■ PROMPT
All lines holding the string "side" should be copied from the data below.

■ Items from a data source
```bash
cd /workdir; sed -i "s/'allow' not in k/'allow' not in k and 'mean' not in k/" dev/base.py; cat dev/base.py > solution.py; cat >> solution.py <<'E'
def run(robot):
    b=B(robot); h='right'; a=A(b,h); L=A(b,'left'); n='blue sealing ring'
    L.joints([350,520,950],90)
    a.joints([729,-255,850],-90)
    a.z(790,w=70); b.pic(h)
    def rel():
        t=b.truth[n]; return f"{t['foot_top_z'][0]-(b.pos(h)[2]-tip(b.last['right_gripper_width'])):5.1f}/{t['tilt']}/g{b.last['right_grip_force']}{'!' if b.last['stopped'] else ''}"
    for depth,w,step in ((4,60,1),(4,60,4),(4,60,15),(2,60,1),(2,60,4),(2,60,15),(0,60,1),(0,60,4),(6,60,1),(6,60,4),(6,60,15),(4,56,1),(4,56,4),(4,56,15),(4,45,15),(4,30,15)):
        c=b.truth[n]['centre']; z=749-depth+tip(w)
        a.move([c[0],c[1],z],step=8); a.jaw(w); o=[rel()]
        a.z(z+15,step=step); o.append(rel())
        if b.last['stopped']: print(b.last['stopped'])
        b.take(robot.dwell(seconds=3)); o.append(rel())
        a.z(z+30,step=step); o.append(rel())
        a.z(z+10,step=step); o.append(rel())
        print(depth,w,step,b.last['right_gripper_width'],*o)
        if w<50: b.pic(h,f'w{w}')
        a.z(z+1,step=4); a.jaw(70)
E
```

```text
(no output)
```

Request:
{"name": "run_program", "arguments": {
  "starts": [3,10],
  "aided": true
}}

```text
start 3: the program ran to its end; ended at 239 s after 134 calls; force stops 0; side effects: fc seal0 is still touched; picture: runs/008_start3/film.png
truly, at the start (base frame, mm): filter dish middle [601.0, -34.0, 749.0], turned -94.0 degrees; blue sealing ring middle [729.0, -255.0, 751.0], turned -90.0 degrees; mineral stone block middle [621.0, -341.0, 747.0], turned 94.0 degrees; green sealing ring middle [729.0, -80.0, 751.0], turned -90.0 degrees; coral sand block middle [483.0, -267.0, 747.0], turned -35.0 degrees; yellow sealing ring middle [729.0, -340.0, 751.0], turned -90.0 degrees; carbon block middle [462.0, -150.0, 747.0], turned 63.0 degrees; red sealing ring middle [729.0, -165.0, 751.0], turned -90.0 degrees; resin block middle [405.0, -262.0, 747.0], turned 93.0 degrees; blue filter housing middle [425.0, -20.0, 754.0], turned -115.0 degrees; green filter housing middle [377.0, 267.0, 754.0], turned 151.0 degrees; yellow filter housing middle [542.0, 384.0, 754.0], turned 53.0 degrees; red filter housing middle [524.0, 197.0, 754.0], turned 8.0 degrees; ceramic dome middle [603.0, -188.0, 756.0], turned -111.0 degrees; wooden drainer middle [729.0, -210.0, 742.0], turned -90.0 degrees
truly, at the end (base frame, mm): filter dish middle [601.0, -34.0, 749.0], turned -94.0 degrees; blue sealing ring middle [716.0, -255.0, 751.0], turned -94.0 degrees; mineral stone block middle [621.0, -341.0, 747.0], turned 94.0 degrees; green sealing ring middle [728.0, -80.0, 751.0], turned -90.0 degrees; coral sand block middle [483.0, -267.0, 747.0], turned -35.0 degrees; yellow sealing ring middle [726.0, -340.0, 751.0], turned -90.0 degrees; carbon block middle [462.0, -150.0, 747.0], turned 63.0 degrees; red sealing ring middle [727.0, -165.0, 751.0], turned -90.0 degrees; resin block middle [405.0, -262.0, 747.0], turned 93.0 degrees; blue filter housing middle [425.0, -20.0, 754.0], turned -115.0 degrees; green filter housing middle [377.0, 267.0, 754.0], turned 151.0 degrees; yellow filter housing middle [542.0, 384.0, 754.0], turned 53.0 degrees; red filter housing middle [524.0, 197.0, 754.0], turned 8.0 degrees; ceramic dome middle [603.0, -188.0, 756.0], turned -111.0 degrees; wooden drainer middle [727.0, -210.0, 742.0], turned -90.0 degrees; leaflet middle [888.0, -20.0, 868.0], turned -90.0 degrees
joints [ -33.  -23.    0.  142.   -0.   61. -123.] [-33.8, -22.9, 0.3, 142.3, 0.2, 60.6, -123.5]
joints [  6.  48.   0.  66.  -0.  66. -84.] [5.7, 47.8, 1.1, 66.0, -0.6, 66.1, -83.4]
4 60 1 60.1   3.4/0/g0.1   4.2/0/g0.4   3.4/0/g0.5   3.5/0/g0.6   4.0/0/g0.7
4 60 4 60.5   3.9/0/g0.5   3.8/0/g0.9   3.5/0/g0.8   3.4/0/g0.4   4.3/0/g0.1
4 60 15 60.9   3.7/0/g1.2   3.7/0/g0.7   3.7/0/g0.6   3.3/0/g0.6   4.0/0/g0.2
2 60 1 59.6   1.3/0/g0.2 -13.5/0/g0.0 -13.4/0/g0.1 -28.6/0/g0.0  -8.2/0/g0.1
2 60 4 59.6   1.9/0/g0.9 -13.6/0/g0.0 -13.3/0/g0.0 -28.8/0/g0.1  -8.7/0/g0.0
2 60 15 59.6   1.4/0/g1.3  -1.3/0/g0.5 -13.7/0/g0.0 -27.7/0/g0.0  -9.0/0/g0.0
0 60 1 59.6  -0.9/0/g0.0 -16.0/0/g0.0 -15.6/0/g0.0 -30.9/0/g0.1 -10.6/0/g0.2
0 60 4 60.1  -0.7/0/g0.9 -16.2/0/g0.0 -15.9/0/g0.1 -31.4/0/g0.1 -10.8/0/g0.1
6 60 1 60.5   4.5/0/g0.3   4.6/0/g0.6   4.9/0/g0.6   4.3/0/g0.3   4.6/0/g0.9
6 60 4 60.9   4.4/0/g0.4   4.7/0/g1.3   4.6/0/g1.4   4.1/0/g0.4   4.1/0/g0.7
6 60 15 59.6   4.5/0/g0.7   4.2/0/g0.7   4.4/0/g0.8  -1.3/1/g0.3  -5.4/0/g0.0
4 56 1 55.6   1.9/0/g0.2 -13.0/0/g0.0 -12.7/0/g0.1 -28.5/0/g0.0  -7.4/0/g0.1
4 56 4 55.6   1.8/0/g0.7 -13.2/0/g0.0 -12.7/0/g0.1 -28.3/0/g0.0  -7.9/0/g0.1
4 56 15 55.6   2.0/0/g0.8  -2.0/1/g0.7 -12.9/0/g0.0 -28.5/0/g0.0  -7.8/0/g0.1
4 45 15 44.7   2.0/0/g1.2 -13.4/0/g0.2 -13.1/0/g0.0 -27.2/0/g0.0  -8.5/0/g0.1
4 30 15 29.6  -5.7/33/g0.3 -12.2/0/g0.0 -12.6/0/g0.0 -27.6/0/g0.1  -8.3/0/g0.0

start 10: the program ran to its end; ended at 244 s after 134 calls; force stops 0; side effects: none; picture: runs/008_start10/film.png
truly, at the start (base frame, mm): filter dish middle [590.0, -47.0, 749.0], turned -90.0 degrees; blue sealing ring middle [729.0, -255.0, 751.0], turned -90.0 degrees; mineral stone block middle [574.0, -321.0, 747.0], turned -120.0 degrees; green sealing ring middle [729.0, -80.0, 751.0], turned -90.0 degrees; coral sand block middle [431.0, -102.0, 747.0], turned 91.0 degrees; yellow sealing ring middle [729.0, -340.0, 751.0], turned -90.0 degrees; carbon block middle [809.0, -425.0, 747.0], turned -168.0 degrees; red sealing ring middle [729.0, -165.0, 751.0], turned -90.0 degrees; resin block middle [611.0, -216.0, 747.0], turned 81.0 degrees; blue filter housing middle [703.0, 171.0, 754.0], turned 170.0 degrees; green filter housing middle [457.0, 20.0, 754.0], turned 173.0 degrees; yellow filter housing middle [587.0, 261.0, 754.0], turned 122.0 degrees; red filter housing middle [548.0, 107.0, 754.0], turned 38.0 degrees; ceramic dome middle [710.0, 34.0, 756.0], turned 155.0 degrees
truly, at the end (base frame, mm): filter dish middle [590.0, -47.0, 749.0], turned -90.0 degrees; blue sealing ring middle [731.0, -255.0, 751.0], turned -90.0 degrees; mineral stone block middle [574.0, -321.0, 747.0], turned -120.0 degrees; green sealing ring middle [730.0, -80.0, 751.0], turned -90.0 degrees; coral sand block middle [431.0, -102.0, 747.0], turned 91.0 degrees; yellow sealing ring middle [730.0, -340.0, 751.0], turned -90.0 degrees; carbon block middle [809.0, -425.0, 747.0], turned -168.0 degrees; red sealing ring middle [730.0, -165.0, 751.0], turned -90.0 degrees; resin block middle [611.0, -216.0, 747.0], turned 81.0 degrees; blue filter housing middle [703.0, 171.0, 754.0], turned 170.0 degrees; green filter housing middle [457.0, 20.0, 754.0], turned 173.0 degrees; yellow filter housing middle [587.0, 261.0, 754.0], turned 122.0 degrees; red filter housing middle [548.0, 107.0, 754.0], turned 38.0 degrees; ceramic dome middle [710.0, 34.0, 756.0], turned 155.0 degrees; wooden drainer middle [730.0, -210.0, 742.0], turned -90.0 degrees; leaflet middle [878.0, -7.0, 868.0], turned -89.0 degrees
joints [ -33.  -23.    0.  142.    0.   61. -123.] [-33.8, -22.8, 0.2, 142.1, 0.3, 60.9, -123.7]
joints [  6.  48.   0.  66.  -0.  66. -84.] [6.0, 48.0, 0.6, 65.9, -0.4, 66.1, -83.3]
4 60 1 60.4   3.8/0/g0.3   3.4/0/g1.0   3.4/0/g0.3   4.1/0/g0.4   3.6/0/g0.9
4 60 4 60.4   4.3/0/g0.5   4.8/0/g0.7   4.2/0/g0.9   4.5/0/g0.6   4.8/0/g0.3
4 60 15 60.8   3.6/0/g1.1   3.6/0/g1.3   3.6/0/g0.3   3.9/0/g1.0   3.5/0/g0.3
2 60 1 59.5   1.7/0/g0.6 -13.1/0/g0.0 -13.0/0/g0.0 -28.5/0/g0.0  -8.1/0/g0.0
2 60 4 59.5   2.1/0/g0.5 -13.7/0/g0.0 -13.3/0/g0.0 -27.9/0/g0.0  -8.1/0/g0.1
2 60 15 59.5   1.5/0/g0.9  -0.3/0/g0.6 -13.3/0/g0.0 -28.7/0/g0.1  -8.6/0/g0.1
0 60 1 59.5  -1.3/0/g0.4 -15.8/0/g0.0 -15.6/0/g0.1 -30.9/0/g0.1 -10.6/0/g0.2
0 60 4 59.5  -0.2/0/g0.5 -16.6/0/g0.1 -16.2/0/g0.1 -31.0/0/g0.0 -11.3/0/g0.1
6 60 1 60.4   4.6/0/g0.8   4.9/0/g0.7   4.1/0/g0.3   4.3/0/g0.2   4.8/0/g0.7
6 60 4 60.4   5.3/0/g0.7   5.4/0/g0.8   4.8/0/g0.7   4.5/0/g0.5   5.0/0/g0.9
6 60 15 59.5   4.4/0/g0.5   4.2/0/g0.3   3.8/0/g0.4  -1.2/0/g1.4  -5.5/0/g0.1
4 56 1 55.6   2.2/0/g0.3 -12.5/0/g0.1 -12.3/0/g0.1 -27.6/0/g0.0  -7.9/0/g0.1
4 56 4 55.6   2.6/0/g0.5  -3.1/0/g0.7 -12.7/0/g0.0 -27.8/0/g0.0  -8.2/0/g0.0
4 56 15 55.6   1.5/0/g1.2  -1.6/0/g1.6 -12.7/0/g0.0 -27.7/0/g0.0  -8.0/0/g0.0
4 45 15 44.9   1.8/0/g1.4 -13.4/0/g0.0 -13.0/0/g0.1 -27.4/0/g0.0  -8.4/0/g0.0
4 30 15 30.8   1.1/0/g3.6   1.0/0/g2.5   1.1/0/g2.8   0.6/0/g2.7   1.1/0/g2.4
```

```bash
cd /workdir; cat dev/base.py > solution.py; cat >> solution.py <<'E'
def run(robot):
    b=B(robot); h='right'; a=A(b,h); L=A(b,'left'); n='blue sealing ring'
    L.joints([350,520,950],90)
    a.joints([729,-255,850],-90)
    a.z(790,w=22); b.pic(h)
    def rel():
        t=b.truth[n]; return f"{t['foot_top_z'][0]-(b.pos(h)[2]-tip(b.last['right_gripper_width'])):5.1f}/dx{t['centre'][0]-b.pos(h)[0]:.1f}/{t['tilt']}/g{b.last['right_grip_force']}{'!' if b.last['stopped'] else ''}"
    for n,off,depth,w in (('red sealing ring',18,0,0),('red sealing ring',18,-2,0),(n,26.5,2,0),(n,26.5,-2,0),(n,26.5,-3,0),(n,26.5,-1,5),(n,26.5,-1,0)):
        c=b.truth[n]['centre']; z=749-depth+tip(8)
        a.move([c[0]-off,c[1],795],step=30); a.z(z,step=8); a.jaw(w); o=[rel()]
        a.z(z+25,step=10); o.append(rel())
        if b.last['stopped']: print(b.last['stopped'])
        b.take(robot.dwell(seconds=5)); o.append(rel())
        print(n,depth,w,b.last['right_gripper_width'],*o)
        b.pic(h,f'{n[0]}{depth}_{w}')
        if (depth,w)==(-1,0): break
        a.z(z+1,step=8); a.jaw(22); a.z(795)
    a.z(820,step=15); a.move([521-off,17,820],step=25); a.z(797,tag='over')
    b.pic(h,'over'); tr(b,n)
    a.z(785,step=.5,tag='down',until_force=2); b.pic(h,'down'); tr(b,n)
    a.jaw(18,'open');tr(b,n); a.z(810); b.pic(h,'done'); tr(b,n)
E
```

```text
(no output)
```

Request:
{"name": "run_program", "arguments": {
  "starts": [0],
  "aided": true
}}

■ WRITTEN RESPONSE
start 3: the program ran to its end; ended at 239 s after 134 calls; force stops 0; side effects: fc seal0 is still touched; picture: runs/008_start3/film.png
start 10: the program ran to its end; ended at 244 s after 134 calls; force stops 0; side effects: none; picture: runs/008_start10/film.png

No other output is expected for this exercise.